Question: When is the sum of n consecutive integers divisible by n, and when is it not divisible by n? You may want to figure that out before reading the answer.
Answer: The sum of n consecutive integers is divisible by n when n is odd. It is not divisible by n when n is even. How would you prove that? You might want to prove it, before checking your proof below.
The sum of n consecutive integers is divisible by n when n is odd. It is not divisible by n when n is even.

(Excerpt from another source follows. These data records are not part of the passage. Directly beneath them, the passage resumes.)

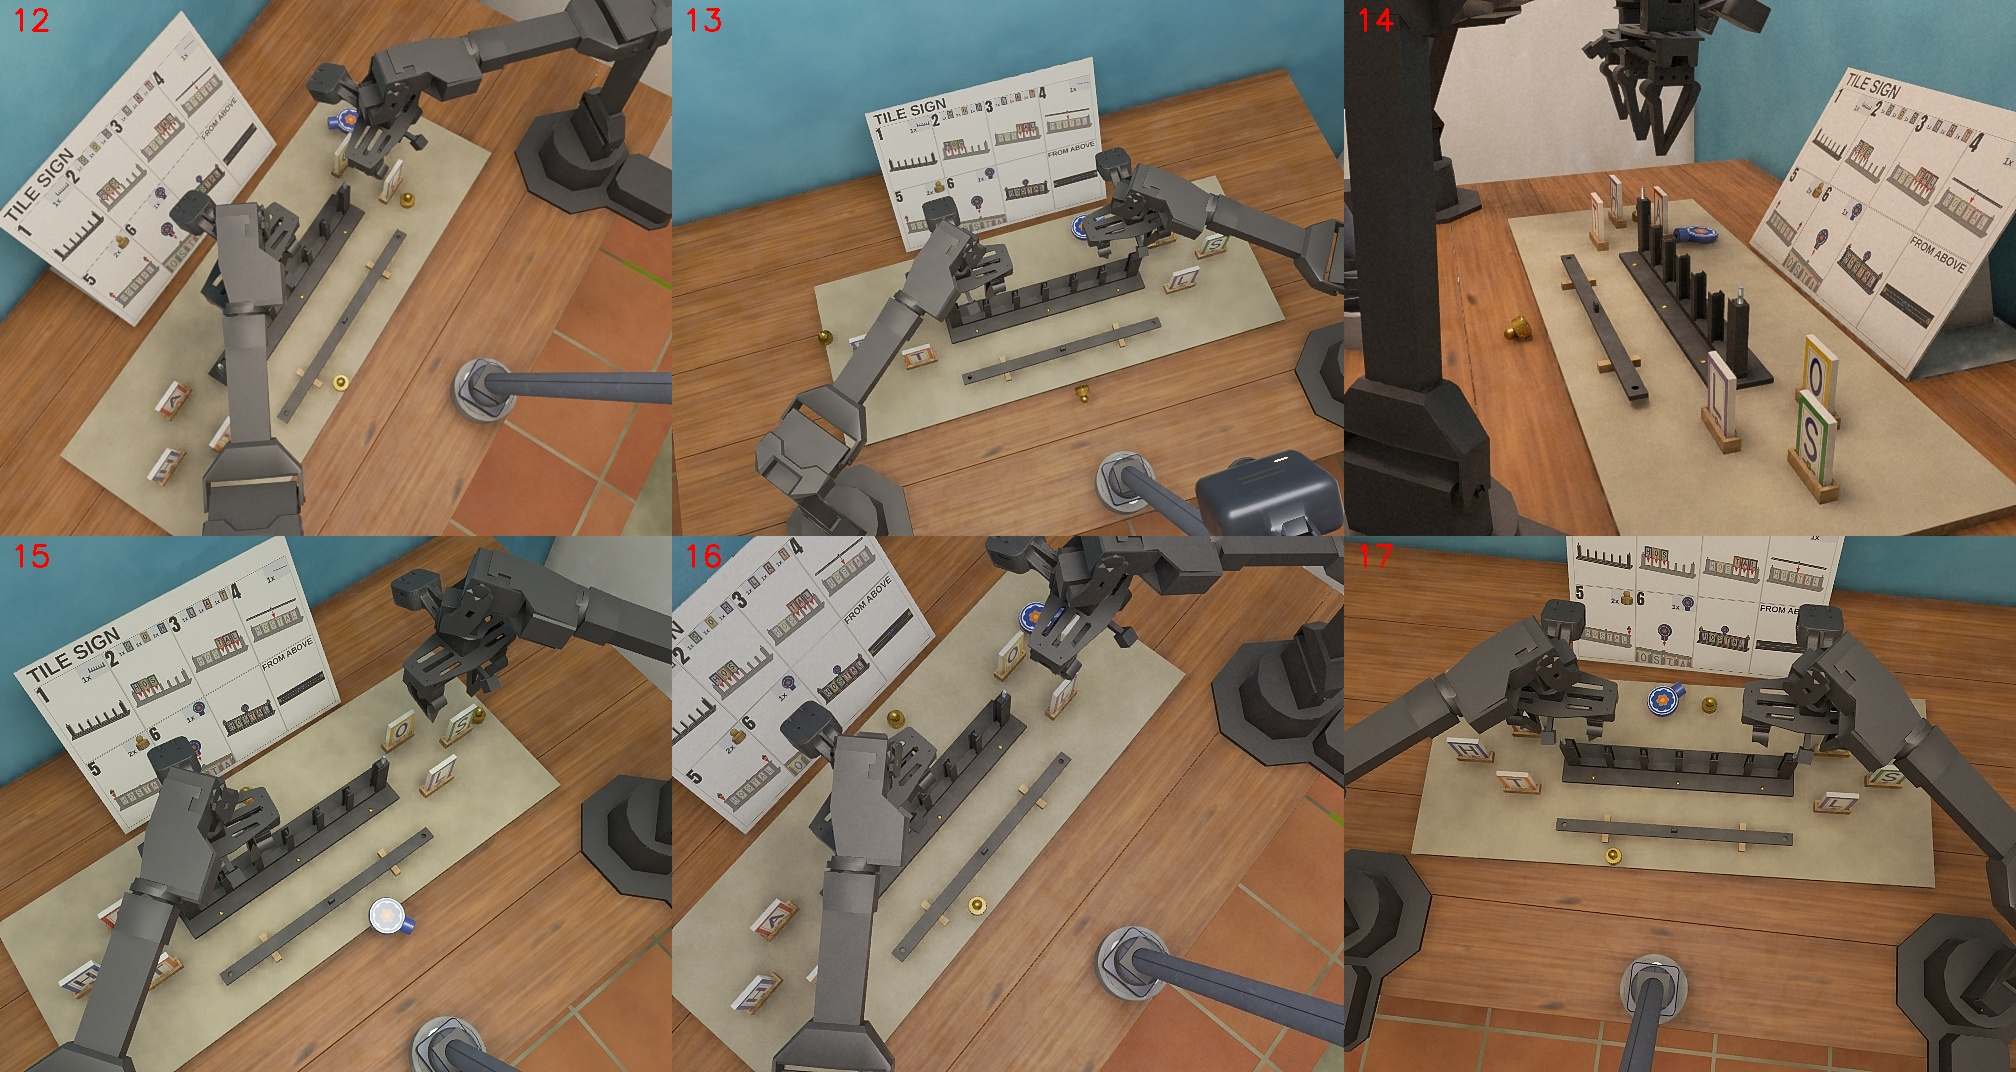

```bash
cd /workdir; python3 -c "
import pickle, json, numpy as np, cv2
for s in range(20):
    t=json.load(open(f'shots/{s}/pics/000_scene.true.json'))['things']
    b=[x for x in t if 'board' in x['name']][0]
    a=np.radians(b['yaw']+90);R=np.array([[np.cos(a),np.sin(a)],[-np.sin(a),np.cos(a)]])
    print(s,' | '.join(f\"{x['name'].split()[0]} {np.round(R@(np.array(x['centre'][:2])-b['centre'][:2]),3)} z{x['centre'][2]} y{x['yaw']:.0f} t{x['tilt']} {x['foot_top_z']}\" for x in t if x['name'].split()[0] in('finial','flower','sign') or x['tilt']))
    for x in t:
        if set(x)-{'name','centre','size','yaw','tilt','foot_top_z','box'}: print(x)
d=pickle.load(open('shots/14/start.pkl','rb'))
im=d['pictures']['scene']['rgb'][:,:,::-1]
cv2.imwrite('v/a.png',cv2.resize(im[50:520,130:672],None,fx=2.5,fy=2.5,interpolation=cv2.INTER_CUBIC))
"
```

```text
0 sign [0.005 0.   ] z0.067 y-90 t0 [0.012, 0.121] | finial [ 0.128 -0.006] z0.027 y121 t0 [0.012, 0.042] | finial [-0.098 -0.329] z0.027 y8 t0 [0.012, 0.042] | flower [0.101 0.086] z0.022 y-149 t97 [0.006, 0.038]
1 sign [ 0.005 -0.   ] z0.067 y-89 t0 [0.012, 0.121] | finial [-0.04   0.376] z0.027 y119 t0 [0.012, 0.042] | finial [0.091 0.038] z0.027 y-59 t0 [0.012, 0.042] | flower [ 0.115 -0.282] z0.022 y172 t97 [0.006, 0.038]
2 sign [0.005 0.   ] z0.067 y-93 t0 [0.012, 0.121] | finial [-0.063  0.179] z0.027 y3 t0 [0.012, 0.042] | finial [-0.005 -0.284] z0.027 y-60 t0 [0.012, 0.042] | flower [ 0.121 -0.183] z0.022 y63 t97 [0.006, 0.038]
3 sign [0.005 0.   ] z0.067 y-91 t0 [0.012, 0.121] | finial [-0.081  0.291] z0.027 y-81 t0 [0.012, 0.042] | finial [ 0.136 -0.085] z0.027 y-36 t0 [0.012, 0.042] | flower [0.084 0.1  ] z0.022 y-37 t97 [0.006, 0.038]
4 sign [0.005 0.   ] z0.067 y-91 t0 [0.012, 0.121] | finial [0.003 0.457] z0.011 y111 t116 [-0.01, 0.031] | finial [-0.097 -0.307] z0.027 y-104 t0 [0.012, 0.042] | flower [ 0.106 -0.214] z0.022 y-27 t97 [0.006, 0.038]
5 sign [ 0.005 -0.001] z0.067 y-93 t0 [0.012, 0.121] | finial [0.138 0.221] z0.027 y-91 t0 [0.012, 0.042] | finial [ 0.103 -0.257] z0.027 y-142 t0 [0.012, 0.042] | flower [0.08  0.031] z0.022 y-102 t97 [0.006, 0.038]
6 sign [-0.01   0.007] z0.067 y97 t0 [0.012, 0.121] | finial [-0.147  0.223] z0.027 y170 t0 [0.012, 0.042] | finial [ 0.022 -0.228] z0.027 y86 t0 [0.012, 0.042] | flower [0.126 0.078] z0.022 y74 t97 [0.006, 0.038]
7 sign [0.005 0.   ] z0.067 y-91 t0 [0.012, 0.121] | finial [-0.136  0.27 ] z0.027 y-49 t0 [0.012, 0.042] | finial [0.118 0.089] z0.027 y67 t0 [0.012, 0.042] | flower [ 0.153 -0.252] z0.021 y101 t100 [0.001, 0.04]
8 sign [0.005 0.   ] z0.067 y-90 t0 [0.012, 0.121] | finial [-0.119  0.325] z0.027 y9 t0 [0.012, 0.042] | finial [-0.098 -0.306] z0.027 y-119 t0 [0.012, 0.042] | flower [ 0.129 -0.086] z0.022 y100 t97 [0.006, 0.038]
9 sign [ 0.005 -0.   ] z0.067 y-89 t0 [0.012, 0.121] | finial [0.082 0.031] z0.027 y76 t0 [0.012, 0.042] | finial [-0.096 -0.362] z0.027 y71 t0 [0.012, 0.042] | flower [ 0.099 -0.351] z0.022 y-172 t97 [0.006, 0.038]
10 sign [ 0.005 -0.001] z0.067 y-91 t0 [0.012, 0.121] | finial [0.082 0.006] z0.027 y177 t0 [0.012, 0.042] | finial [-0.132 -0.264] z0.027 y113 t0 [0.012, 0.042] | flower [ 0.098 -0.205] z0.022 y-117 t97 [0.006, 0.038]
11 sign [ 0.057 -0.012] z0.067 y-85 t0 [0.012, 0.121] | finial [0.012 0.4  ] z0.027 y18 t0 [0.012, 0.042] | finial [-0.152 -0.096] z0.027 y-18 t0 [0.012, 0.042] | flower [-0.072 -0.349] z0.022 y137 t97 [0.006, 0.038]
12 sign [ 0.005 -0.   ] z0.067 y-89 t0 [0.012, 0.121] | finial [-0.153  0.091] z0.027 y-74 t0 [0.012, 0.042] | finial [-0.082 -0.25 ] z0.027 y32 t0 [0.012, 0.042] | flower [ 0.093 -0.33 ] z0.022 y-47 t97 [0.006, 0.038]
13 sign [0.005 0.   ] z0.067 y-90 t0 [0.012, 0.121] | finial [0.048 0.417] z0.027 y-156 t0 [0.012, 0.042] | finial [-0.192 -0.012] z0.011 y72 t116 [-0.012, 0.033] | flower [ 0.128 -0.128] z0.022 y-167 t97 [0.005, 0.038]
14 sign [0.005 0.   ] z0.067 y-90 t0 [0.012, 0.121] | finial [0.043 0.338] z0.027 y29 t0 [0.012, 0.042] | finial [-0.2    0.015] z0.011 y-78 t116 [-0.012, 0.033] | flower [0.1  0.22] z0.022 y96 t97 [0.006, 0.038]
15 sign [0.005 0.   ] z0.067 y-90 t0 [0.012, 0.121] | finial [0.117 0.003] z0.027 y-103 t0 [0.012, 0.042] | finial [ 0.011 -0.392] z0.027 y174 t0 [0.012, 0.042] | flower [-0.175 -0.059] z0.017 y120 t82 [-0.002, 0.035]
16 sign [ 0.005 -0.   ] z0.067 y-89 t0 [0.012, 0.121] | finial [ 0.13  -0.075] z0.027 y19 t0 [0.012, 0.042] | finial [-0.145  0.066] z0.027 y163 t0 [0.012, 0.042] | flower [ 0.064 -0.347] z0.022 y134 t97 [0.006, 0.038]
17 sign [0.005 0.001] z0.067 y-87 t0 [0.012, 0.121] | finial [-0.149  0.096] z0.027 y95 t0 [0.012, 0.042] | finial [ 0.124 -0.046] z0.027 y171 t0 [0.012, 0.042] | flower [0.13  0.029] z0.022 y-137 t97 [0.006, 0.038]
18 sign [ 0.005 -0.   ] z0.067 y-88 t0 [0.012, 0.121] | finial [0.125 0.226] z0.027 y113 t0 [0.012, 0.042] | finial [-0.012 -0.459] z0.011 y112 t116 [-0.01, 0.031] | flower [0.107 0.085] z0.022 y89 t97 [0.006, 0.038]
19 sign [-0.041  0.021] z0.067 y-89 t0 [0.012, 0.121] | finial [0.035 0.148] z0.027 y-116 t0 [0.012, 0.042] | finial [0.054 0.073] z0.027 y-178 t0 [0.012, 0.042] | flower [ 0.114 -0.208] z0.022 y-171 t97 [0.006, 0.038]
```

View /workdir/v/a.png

Proof: Case I - n is odd: We can substitute 2m+1 (where m is an integer) for n. This lets us produce absolutely any odd integer. What is the sum of any 2m+1 consecutive integers? It is an arithmetic series (like 13+17+21+25 which has a common difference of 4). The sum of an arithmetic series is:
a + a+d + a+2d + a+3d + ... + a+(n-1)d = n(first+last)/2
There are other equivalent formulas. In our problem, the common difference is 1:
a + (a+1) + (a+2) + ... + (a+2m) = (2m+1)(2a+2m)/2 = (2m+1)(a+m)
It is obvious that this is divisible by 2m+1, our original odd number. That proves case I.
Case II - n is even: We can substitute 2m for n. Again we have an arithmetic series:
a + (a+1) + (a+2) + ... + (a+2m-1) = (2m)(2a+2m-1)/2 = m(2a+2m-1)
At first glance, this would seem to not be divisible by 2m, as 2a+2m-1 is odd. But xy can be divisible by z, even if neither x nor y is divisible by z. This sum is 2am+2m^2-m, which is m less than a multiple of 2m. So this sum cannot be a multiple of 2m. You might want to figure out why that is so. In other words, the sum is not divisible by 2m, our original even number. And that proves case II.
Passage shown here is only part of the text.